Коробейников Антон Андреевич его звали. Он стоял передо мной едва не навытяжку, излагая недолгую свою биографию, а сам с неизбывным любопытством следил за тем, как я распаковываю вещи. И было в его любопытстве что-то, что заставляло меня с трудом удерживать улыбку. Лицо как открытая книга. Памятная колода карт вызвала у Антона Андреевича искреннее недоумение, связка отмычек и фотоаппарат — явное удивление, а револьвер — уважение пополам с восхищением. И все это с неподдельной искренностью. «Чувствую призвание служить закону и общественному благоденствию!» Ну, как сказано! И ведь ни грамма фальши! Говорит то, что думает, что чувствует. Положительно, этот мальчик мне нравится. Вот только его восхищение столичным сыщиком на грани подобострастия слегка раздражало. Ну да время сотрет грани.
Не успели мы с Антоном Андреевичем распаковать мой сундук до конца, как вошел городовой с сообщением об убийстве. Что ж, мои молитвы были услышаны: работа. Мое первое дело на новом месте.

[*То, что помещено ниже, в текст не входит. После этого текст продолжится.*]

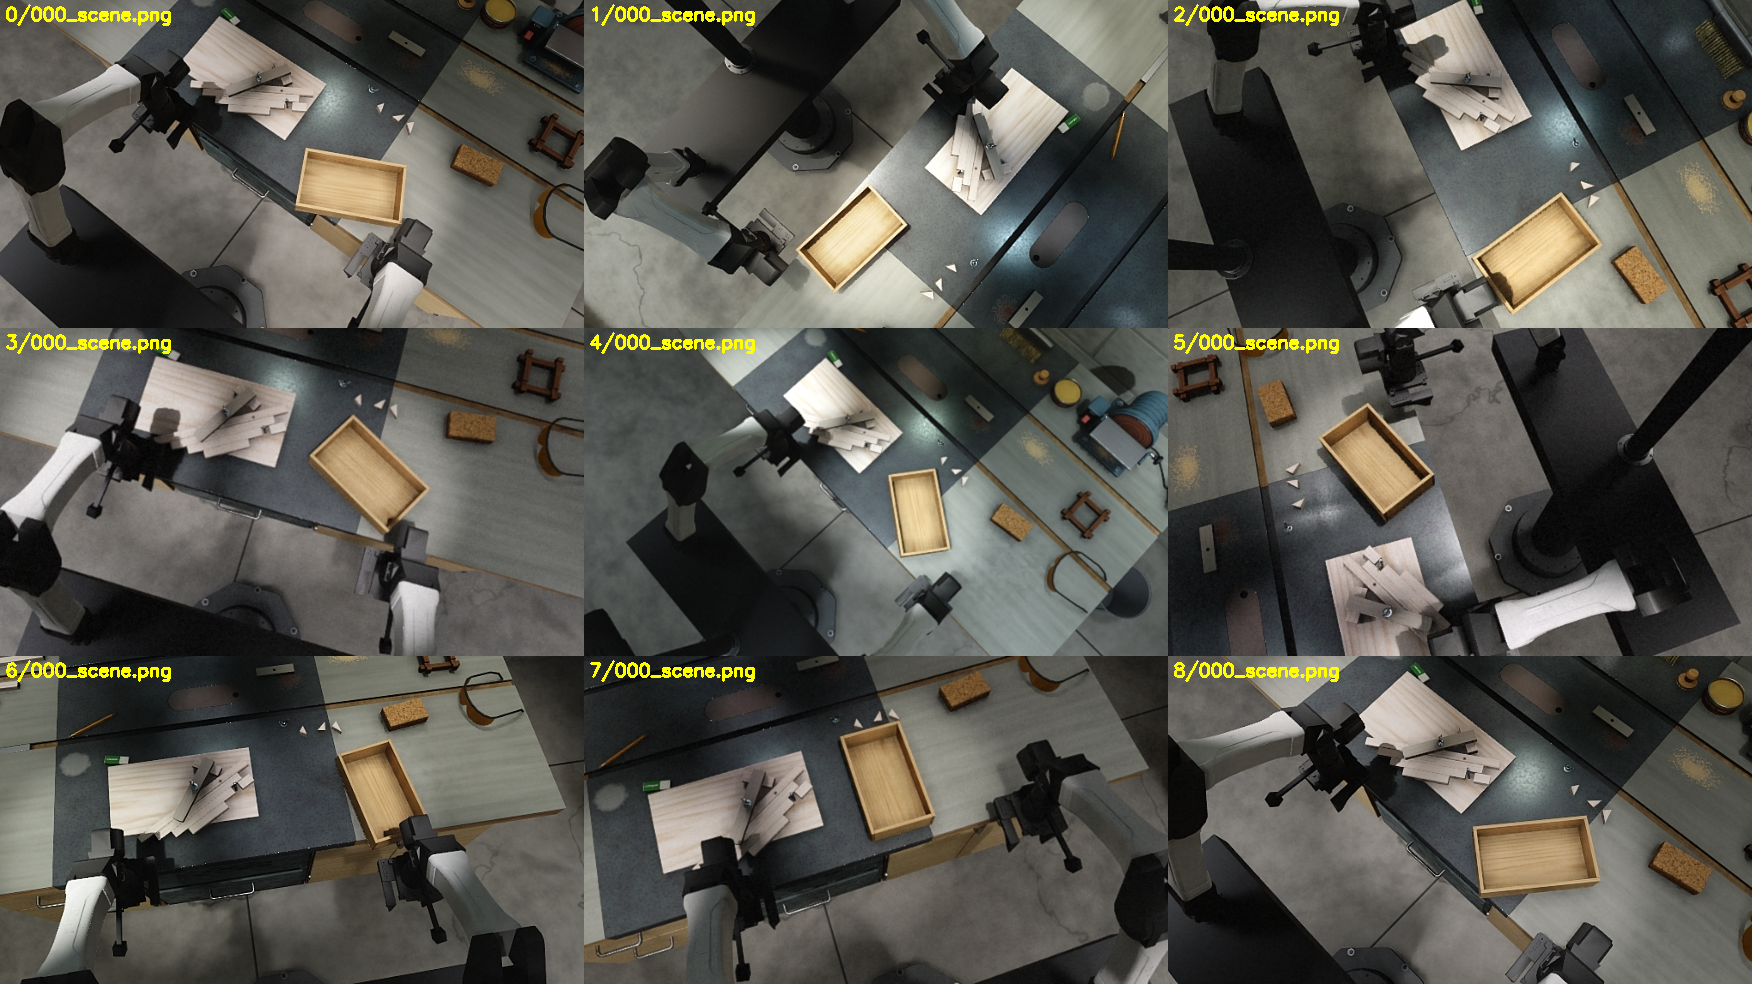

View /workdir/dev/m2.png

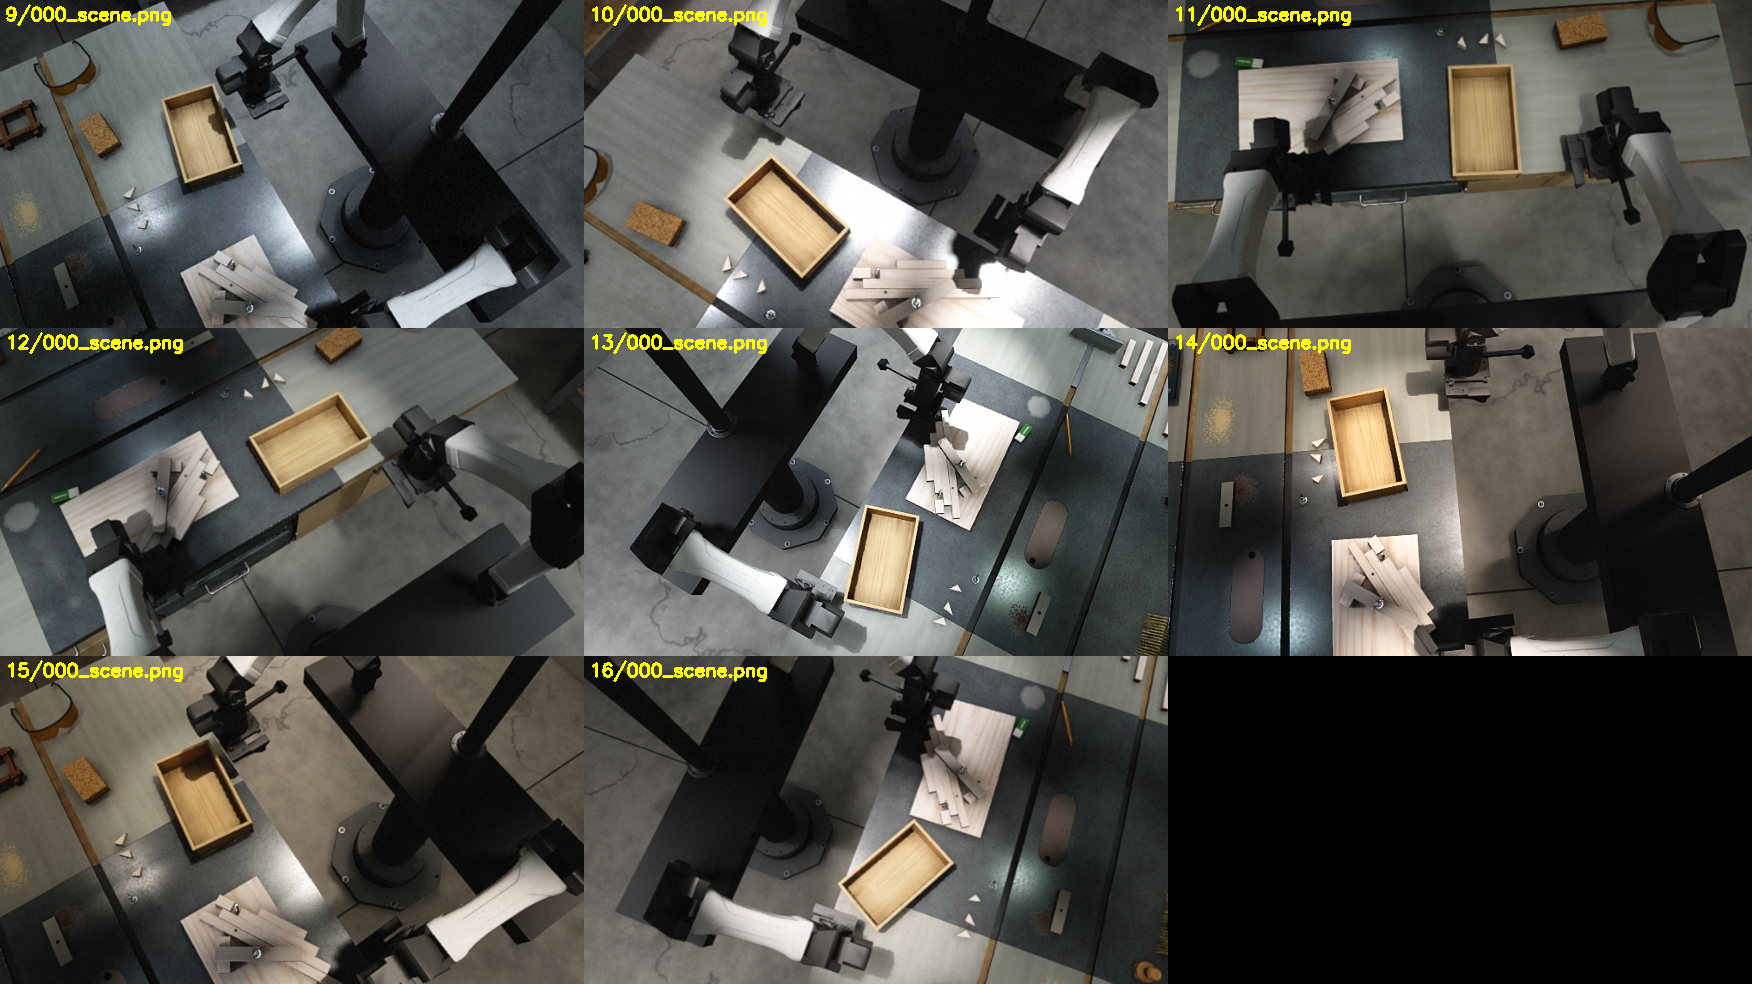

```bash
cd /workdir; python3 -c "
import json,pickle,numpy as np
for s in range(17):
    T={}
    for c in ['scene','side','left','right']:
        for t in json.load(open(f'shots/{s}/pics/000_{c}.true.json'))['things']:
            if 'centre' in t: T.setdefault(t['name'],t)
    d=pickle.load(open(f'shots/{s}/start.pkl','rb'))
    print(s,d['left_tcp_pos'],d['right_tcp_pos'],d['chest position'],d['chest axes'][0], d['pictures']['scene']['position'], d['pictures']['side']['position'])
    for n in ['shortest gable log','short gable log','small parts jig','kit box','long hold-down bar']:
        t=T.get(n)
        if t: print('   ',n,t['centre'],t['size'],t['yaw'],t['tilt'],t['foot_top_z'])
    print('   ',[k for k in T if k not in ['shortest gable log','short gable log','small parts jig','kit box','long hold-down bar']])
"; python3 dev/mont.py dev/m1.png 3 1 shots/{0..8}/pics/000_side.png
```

Честно говоря, я и запомнил его лишь потому, что оно было самым первым. Убитый топором мужик, брызги крови на раме окна, поленница без топора в соседнем дворе. Все ясно, как день, но это был хороший случай проверить навыки моего нового помощника. Первое мое впечатление оказалось верным, ему еще учиться и учиться. Не умеет толком ни смотреть, ни наблюдать, да и робость перед «петербуржским сыщиком» явно парню мешает. Но все же… Мне было на удивление приятно учить его. И приятно то, что учиться, признавать собственное незнание он не стеснялся. А после и вовсе извлек откуда-то растрепанную тетрадочку, дабы записать «урок». Правда, тут же ее и бросил на перилах, погнавшись за убийцей. И чего погнался, спрашивается? Три городовых ловить побежало, справились бы как-нибудь. Но — молодость, азарт. Понимаю. Сам был таким. Хоть и кажется теперь, что было это сто лет назад.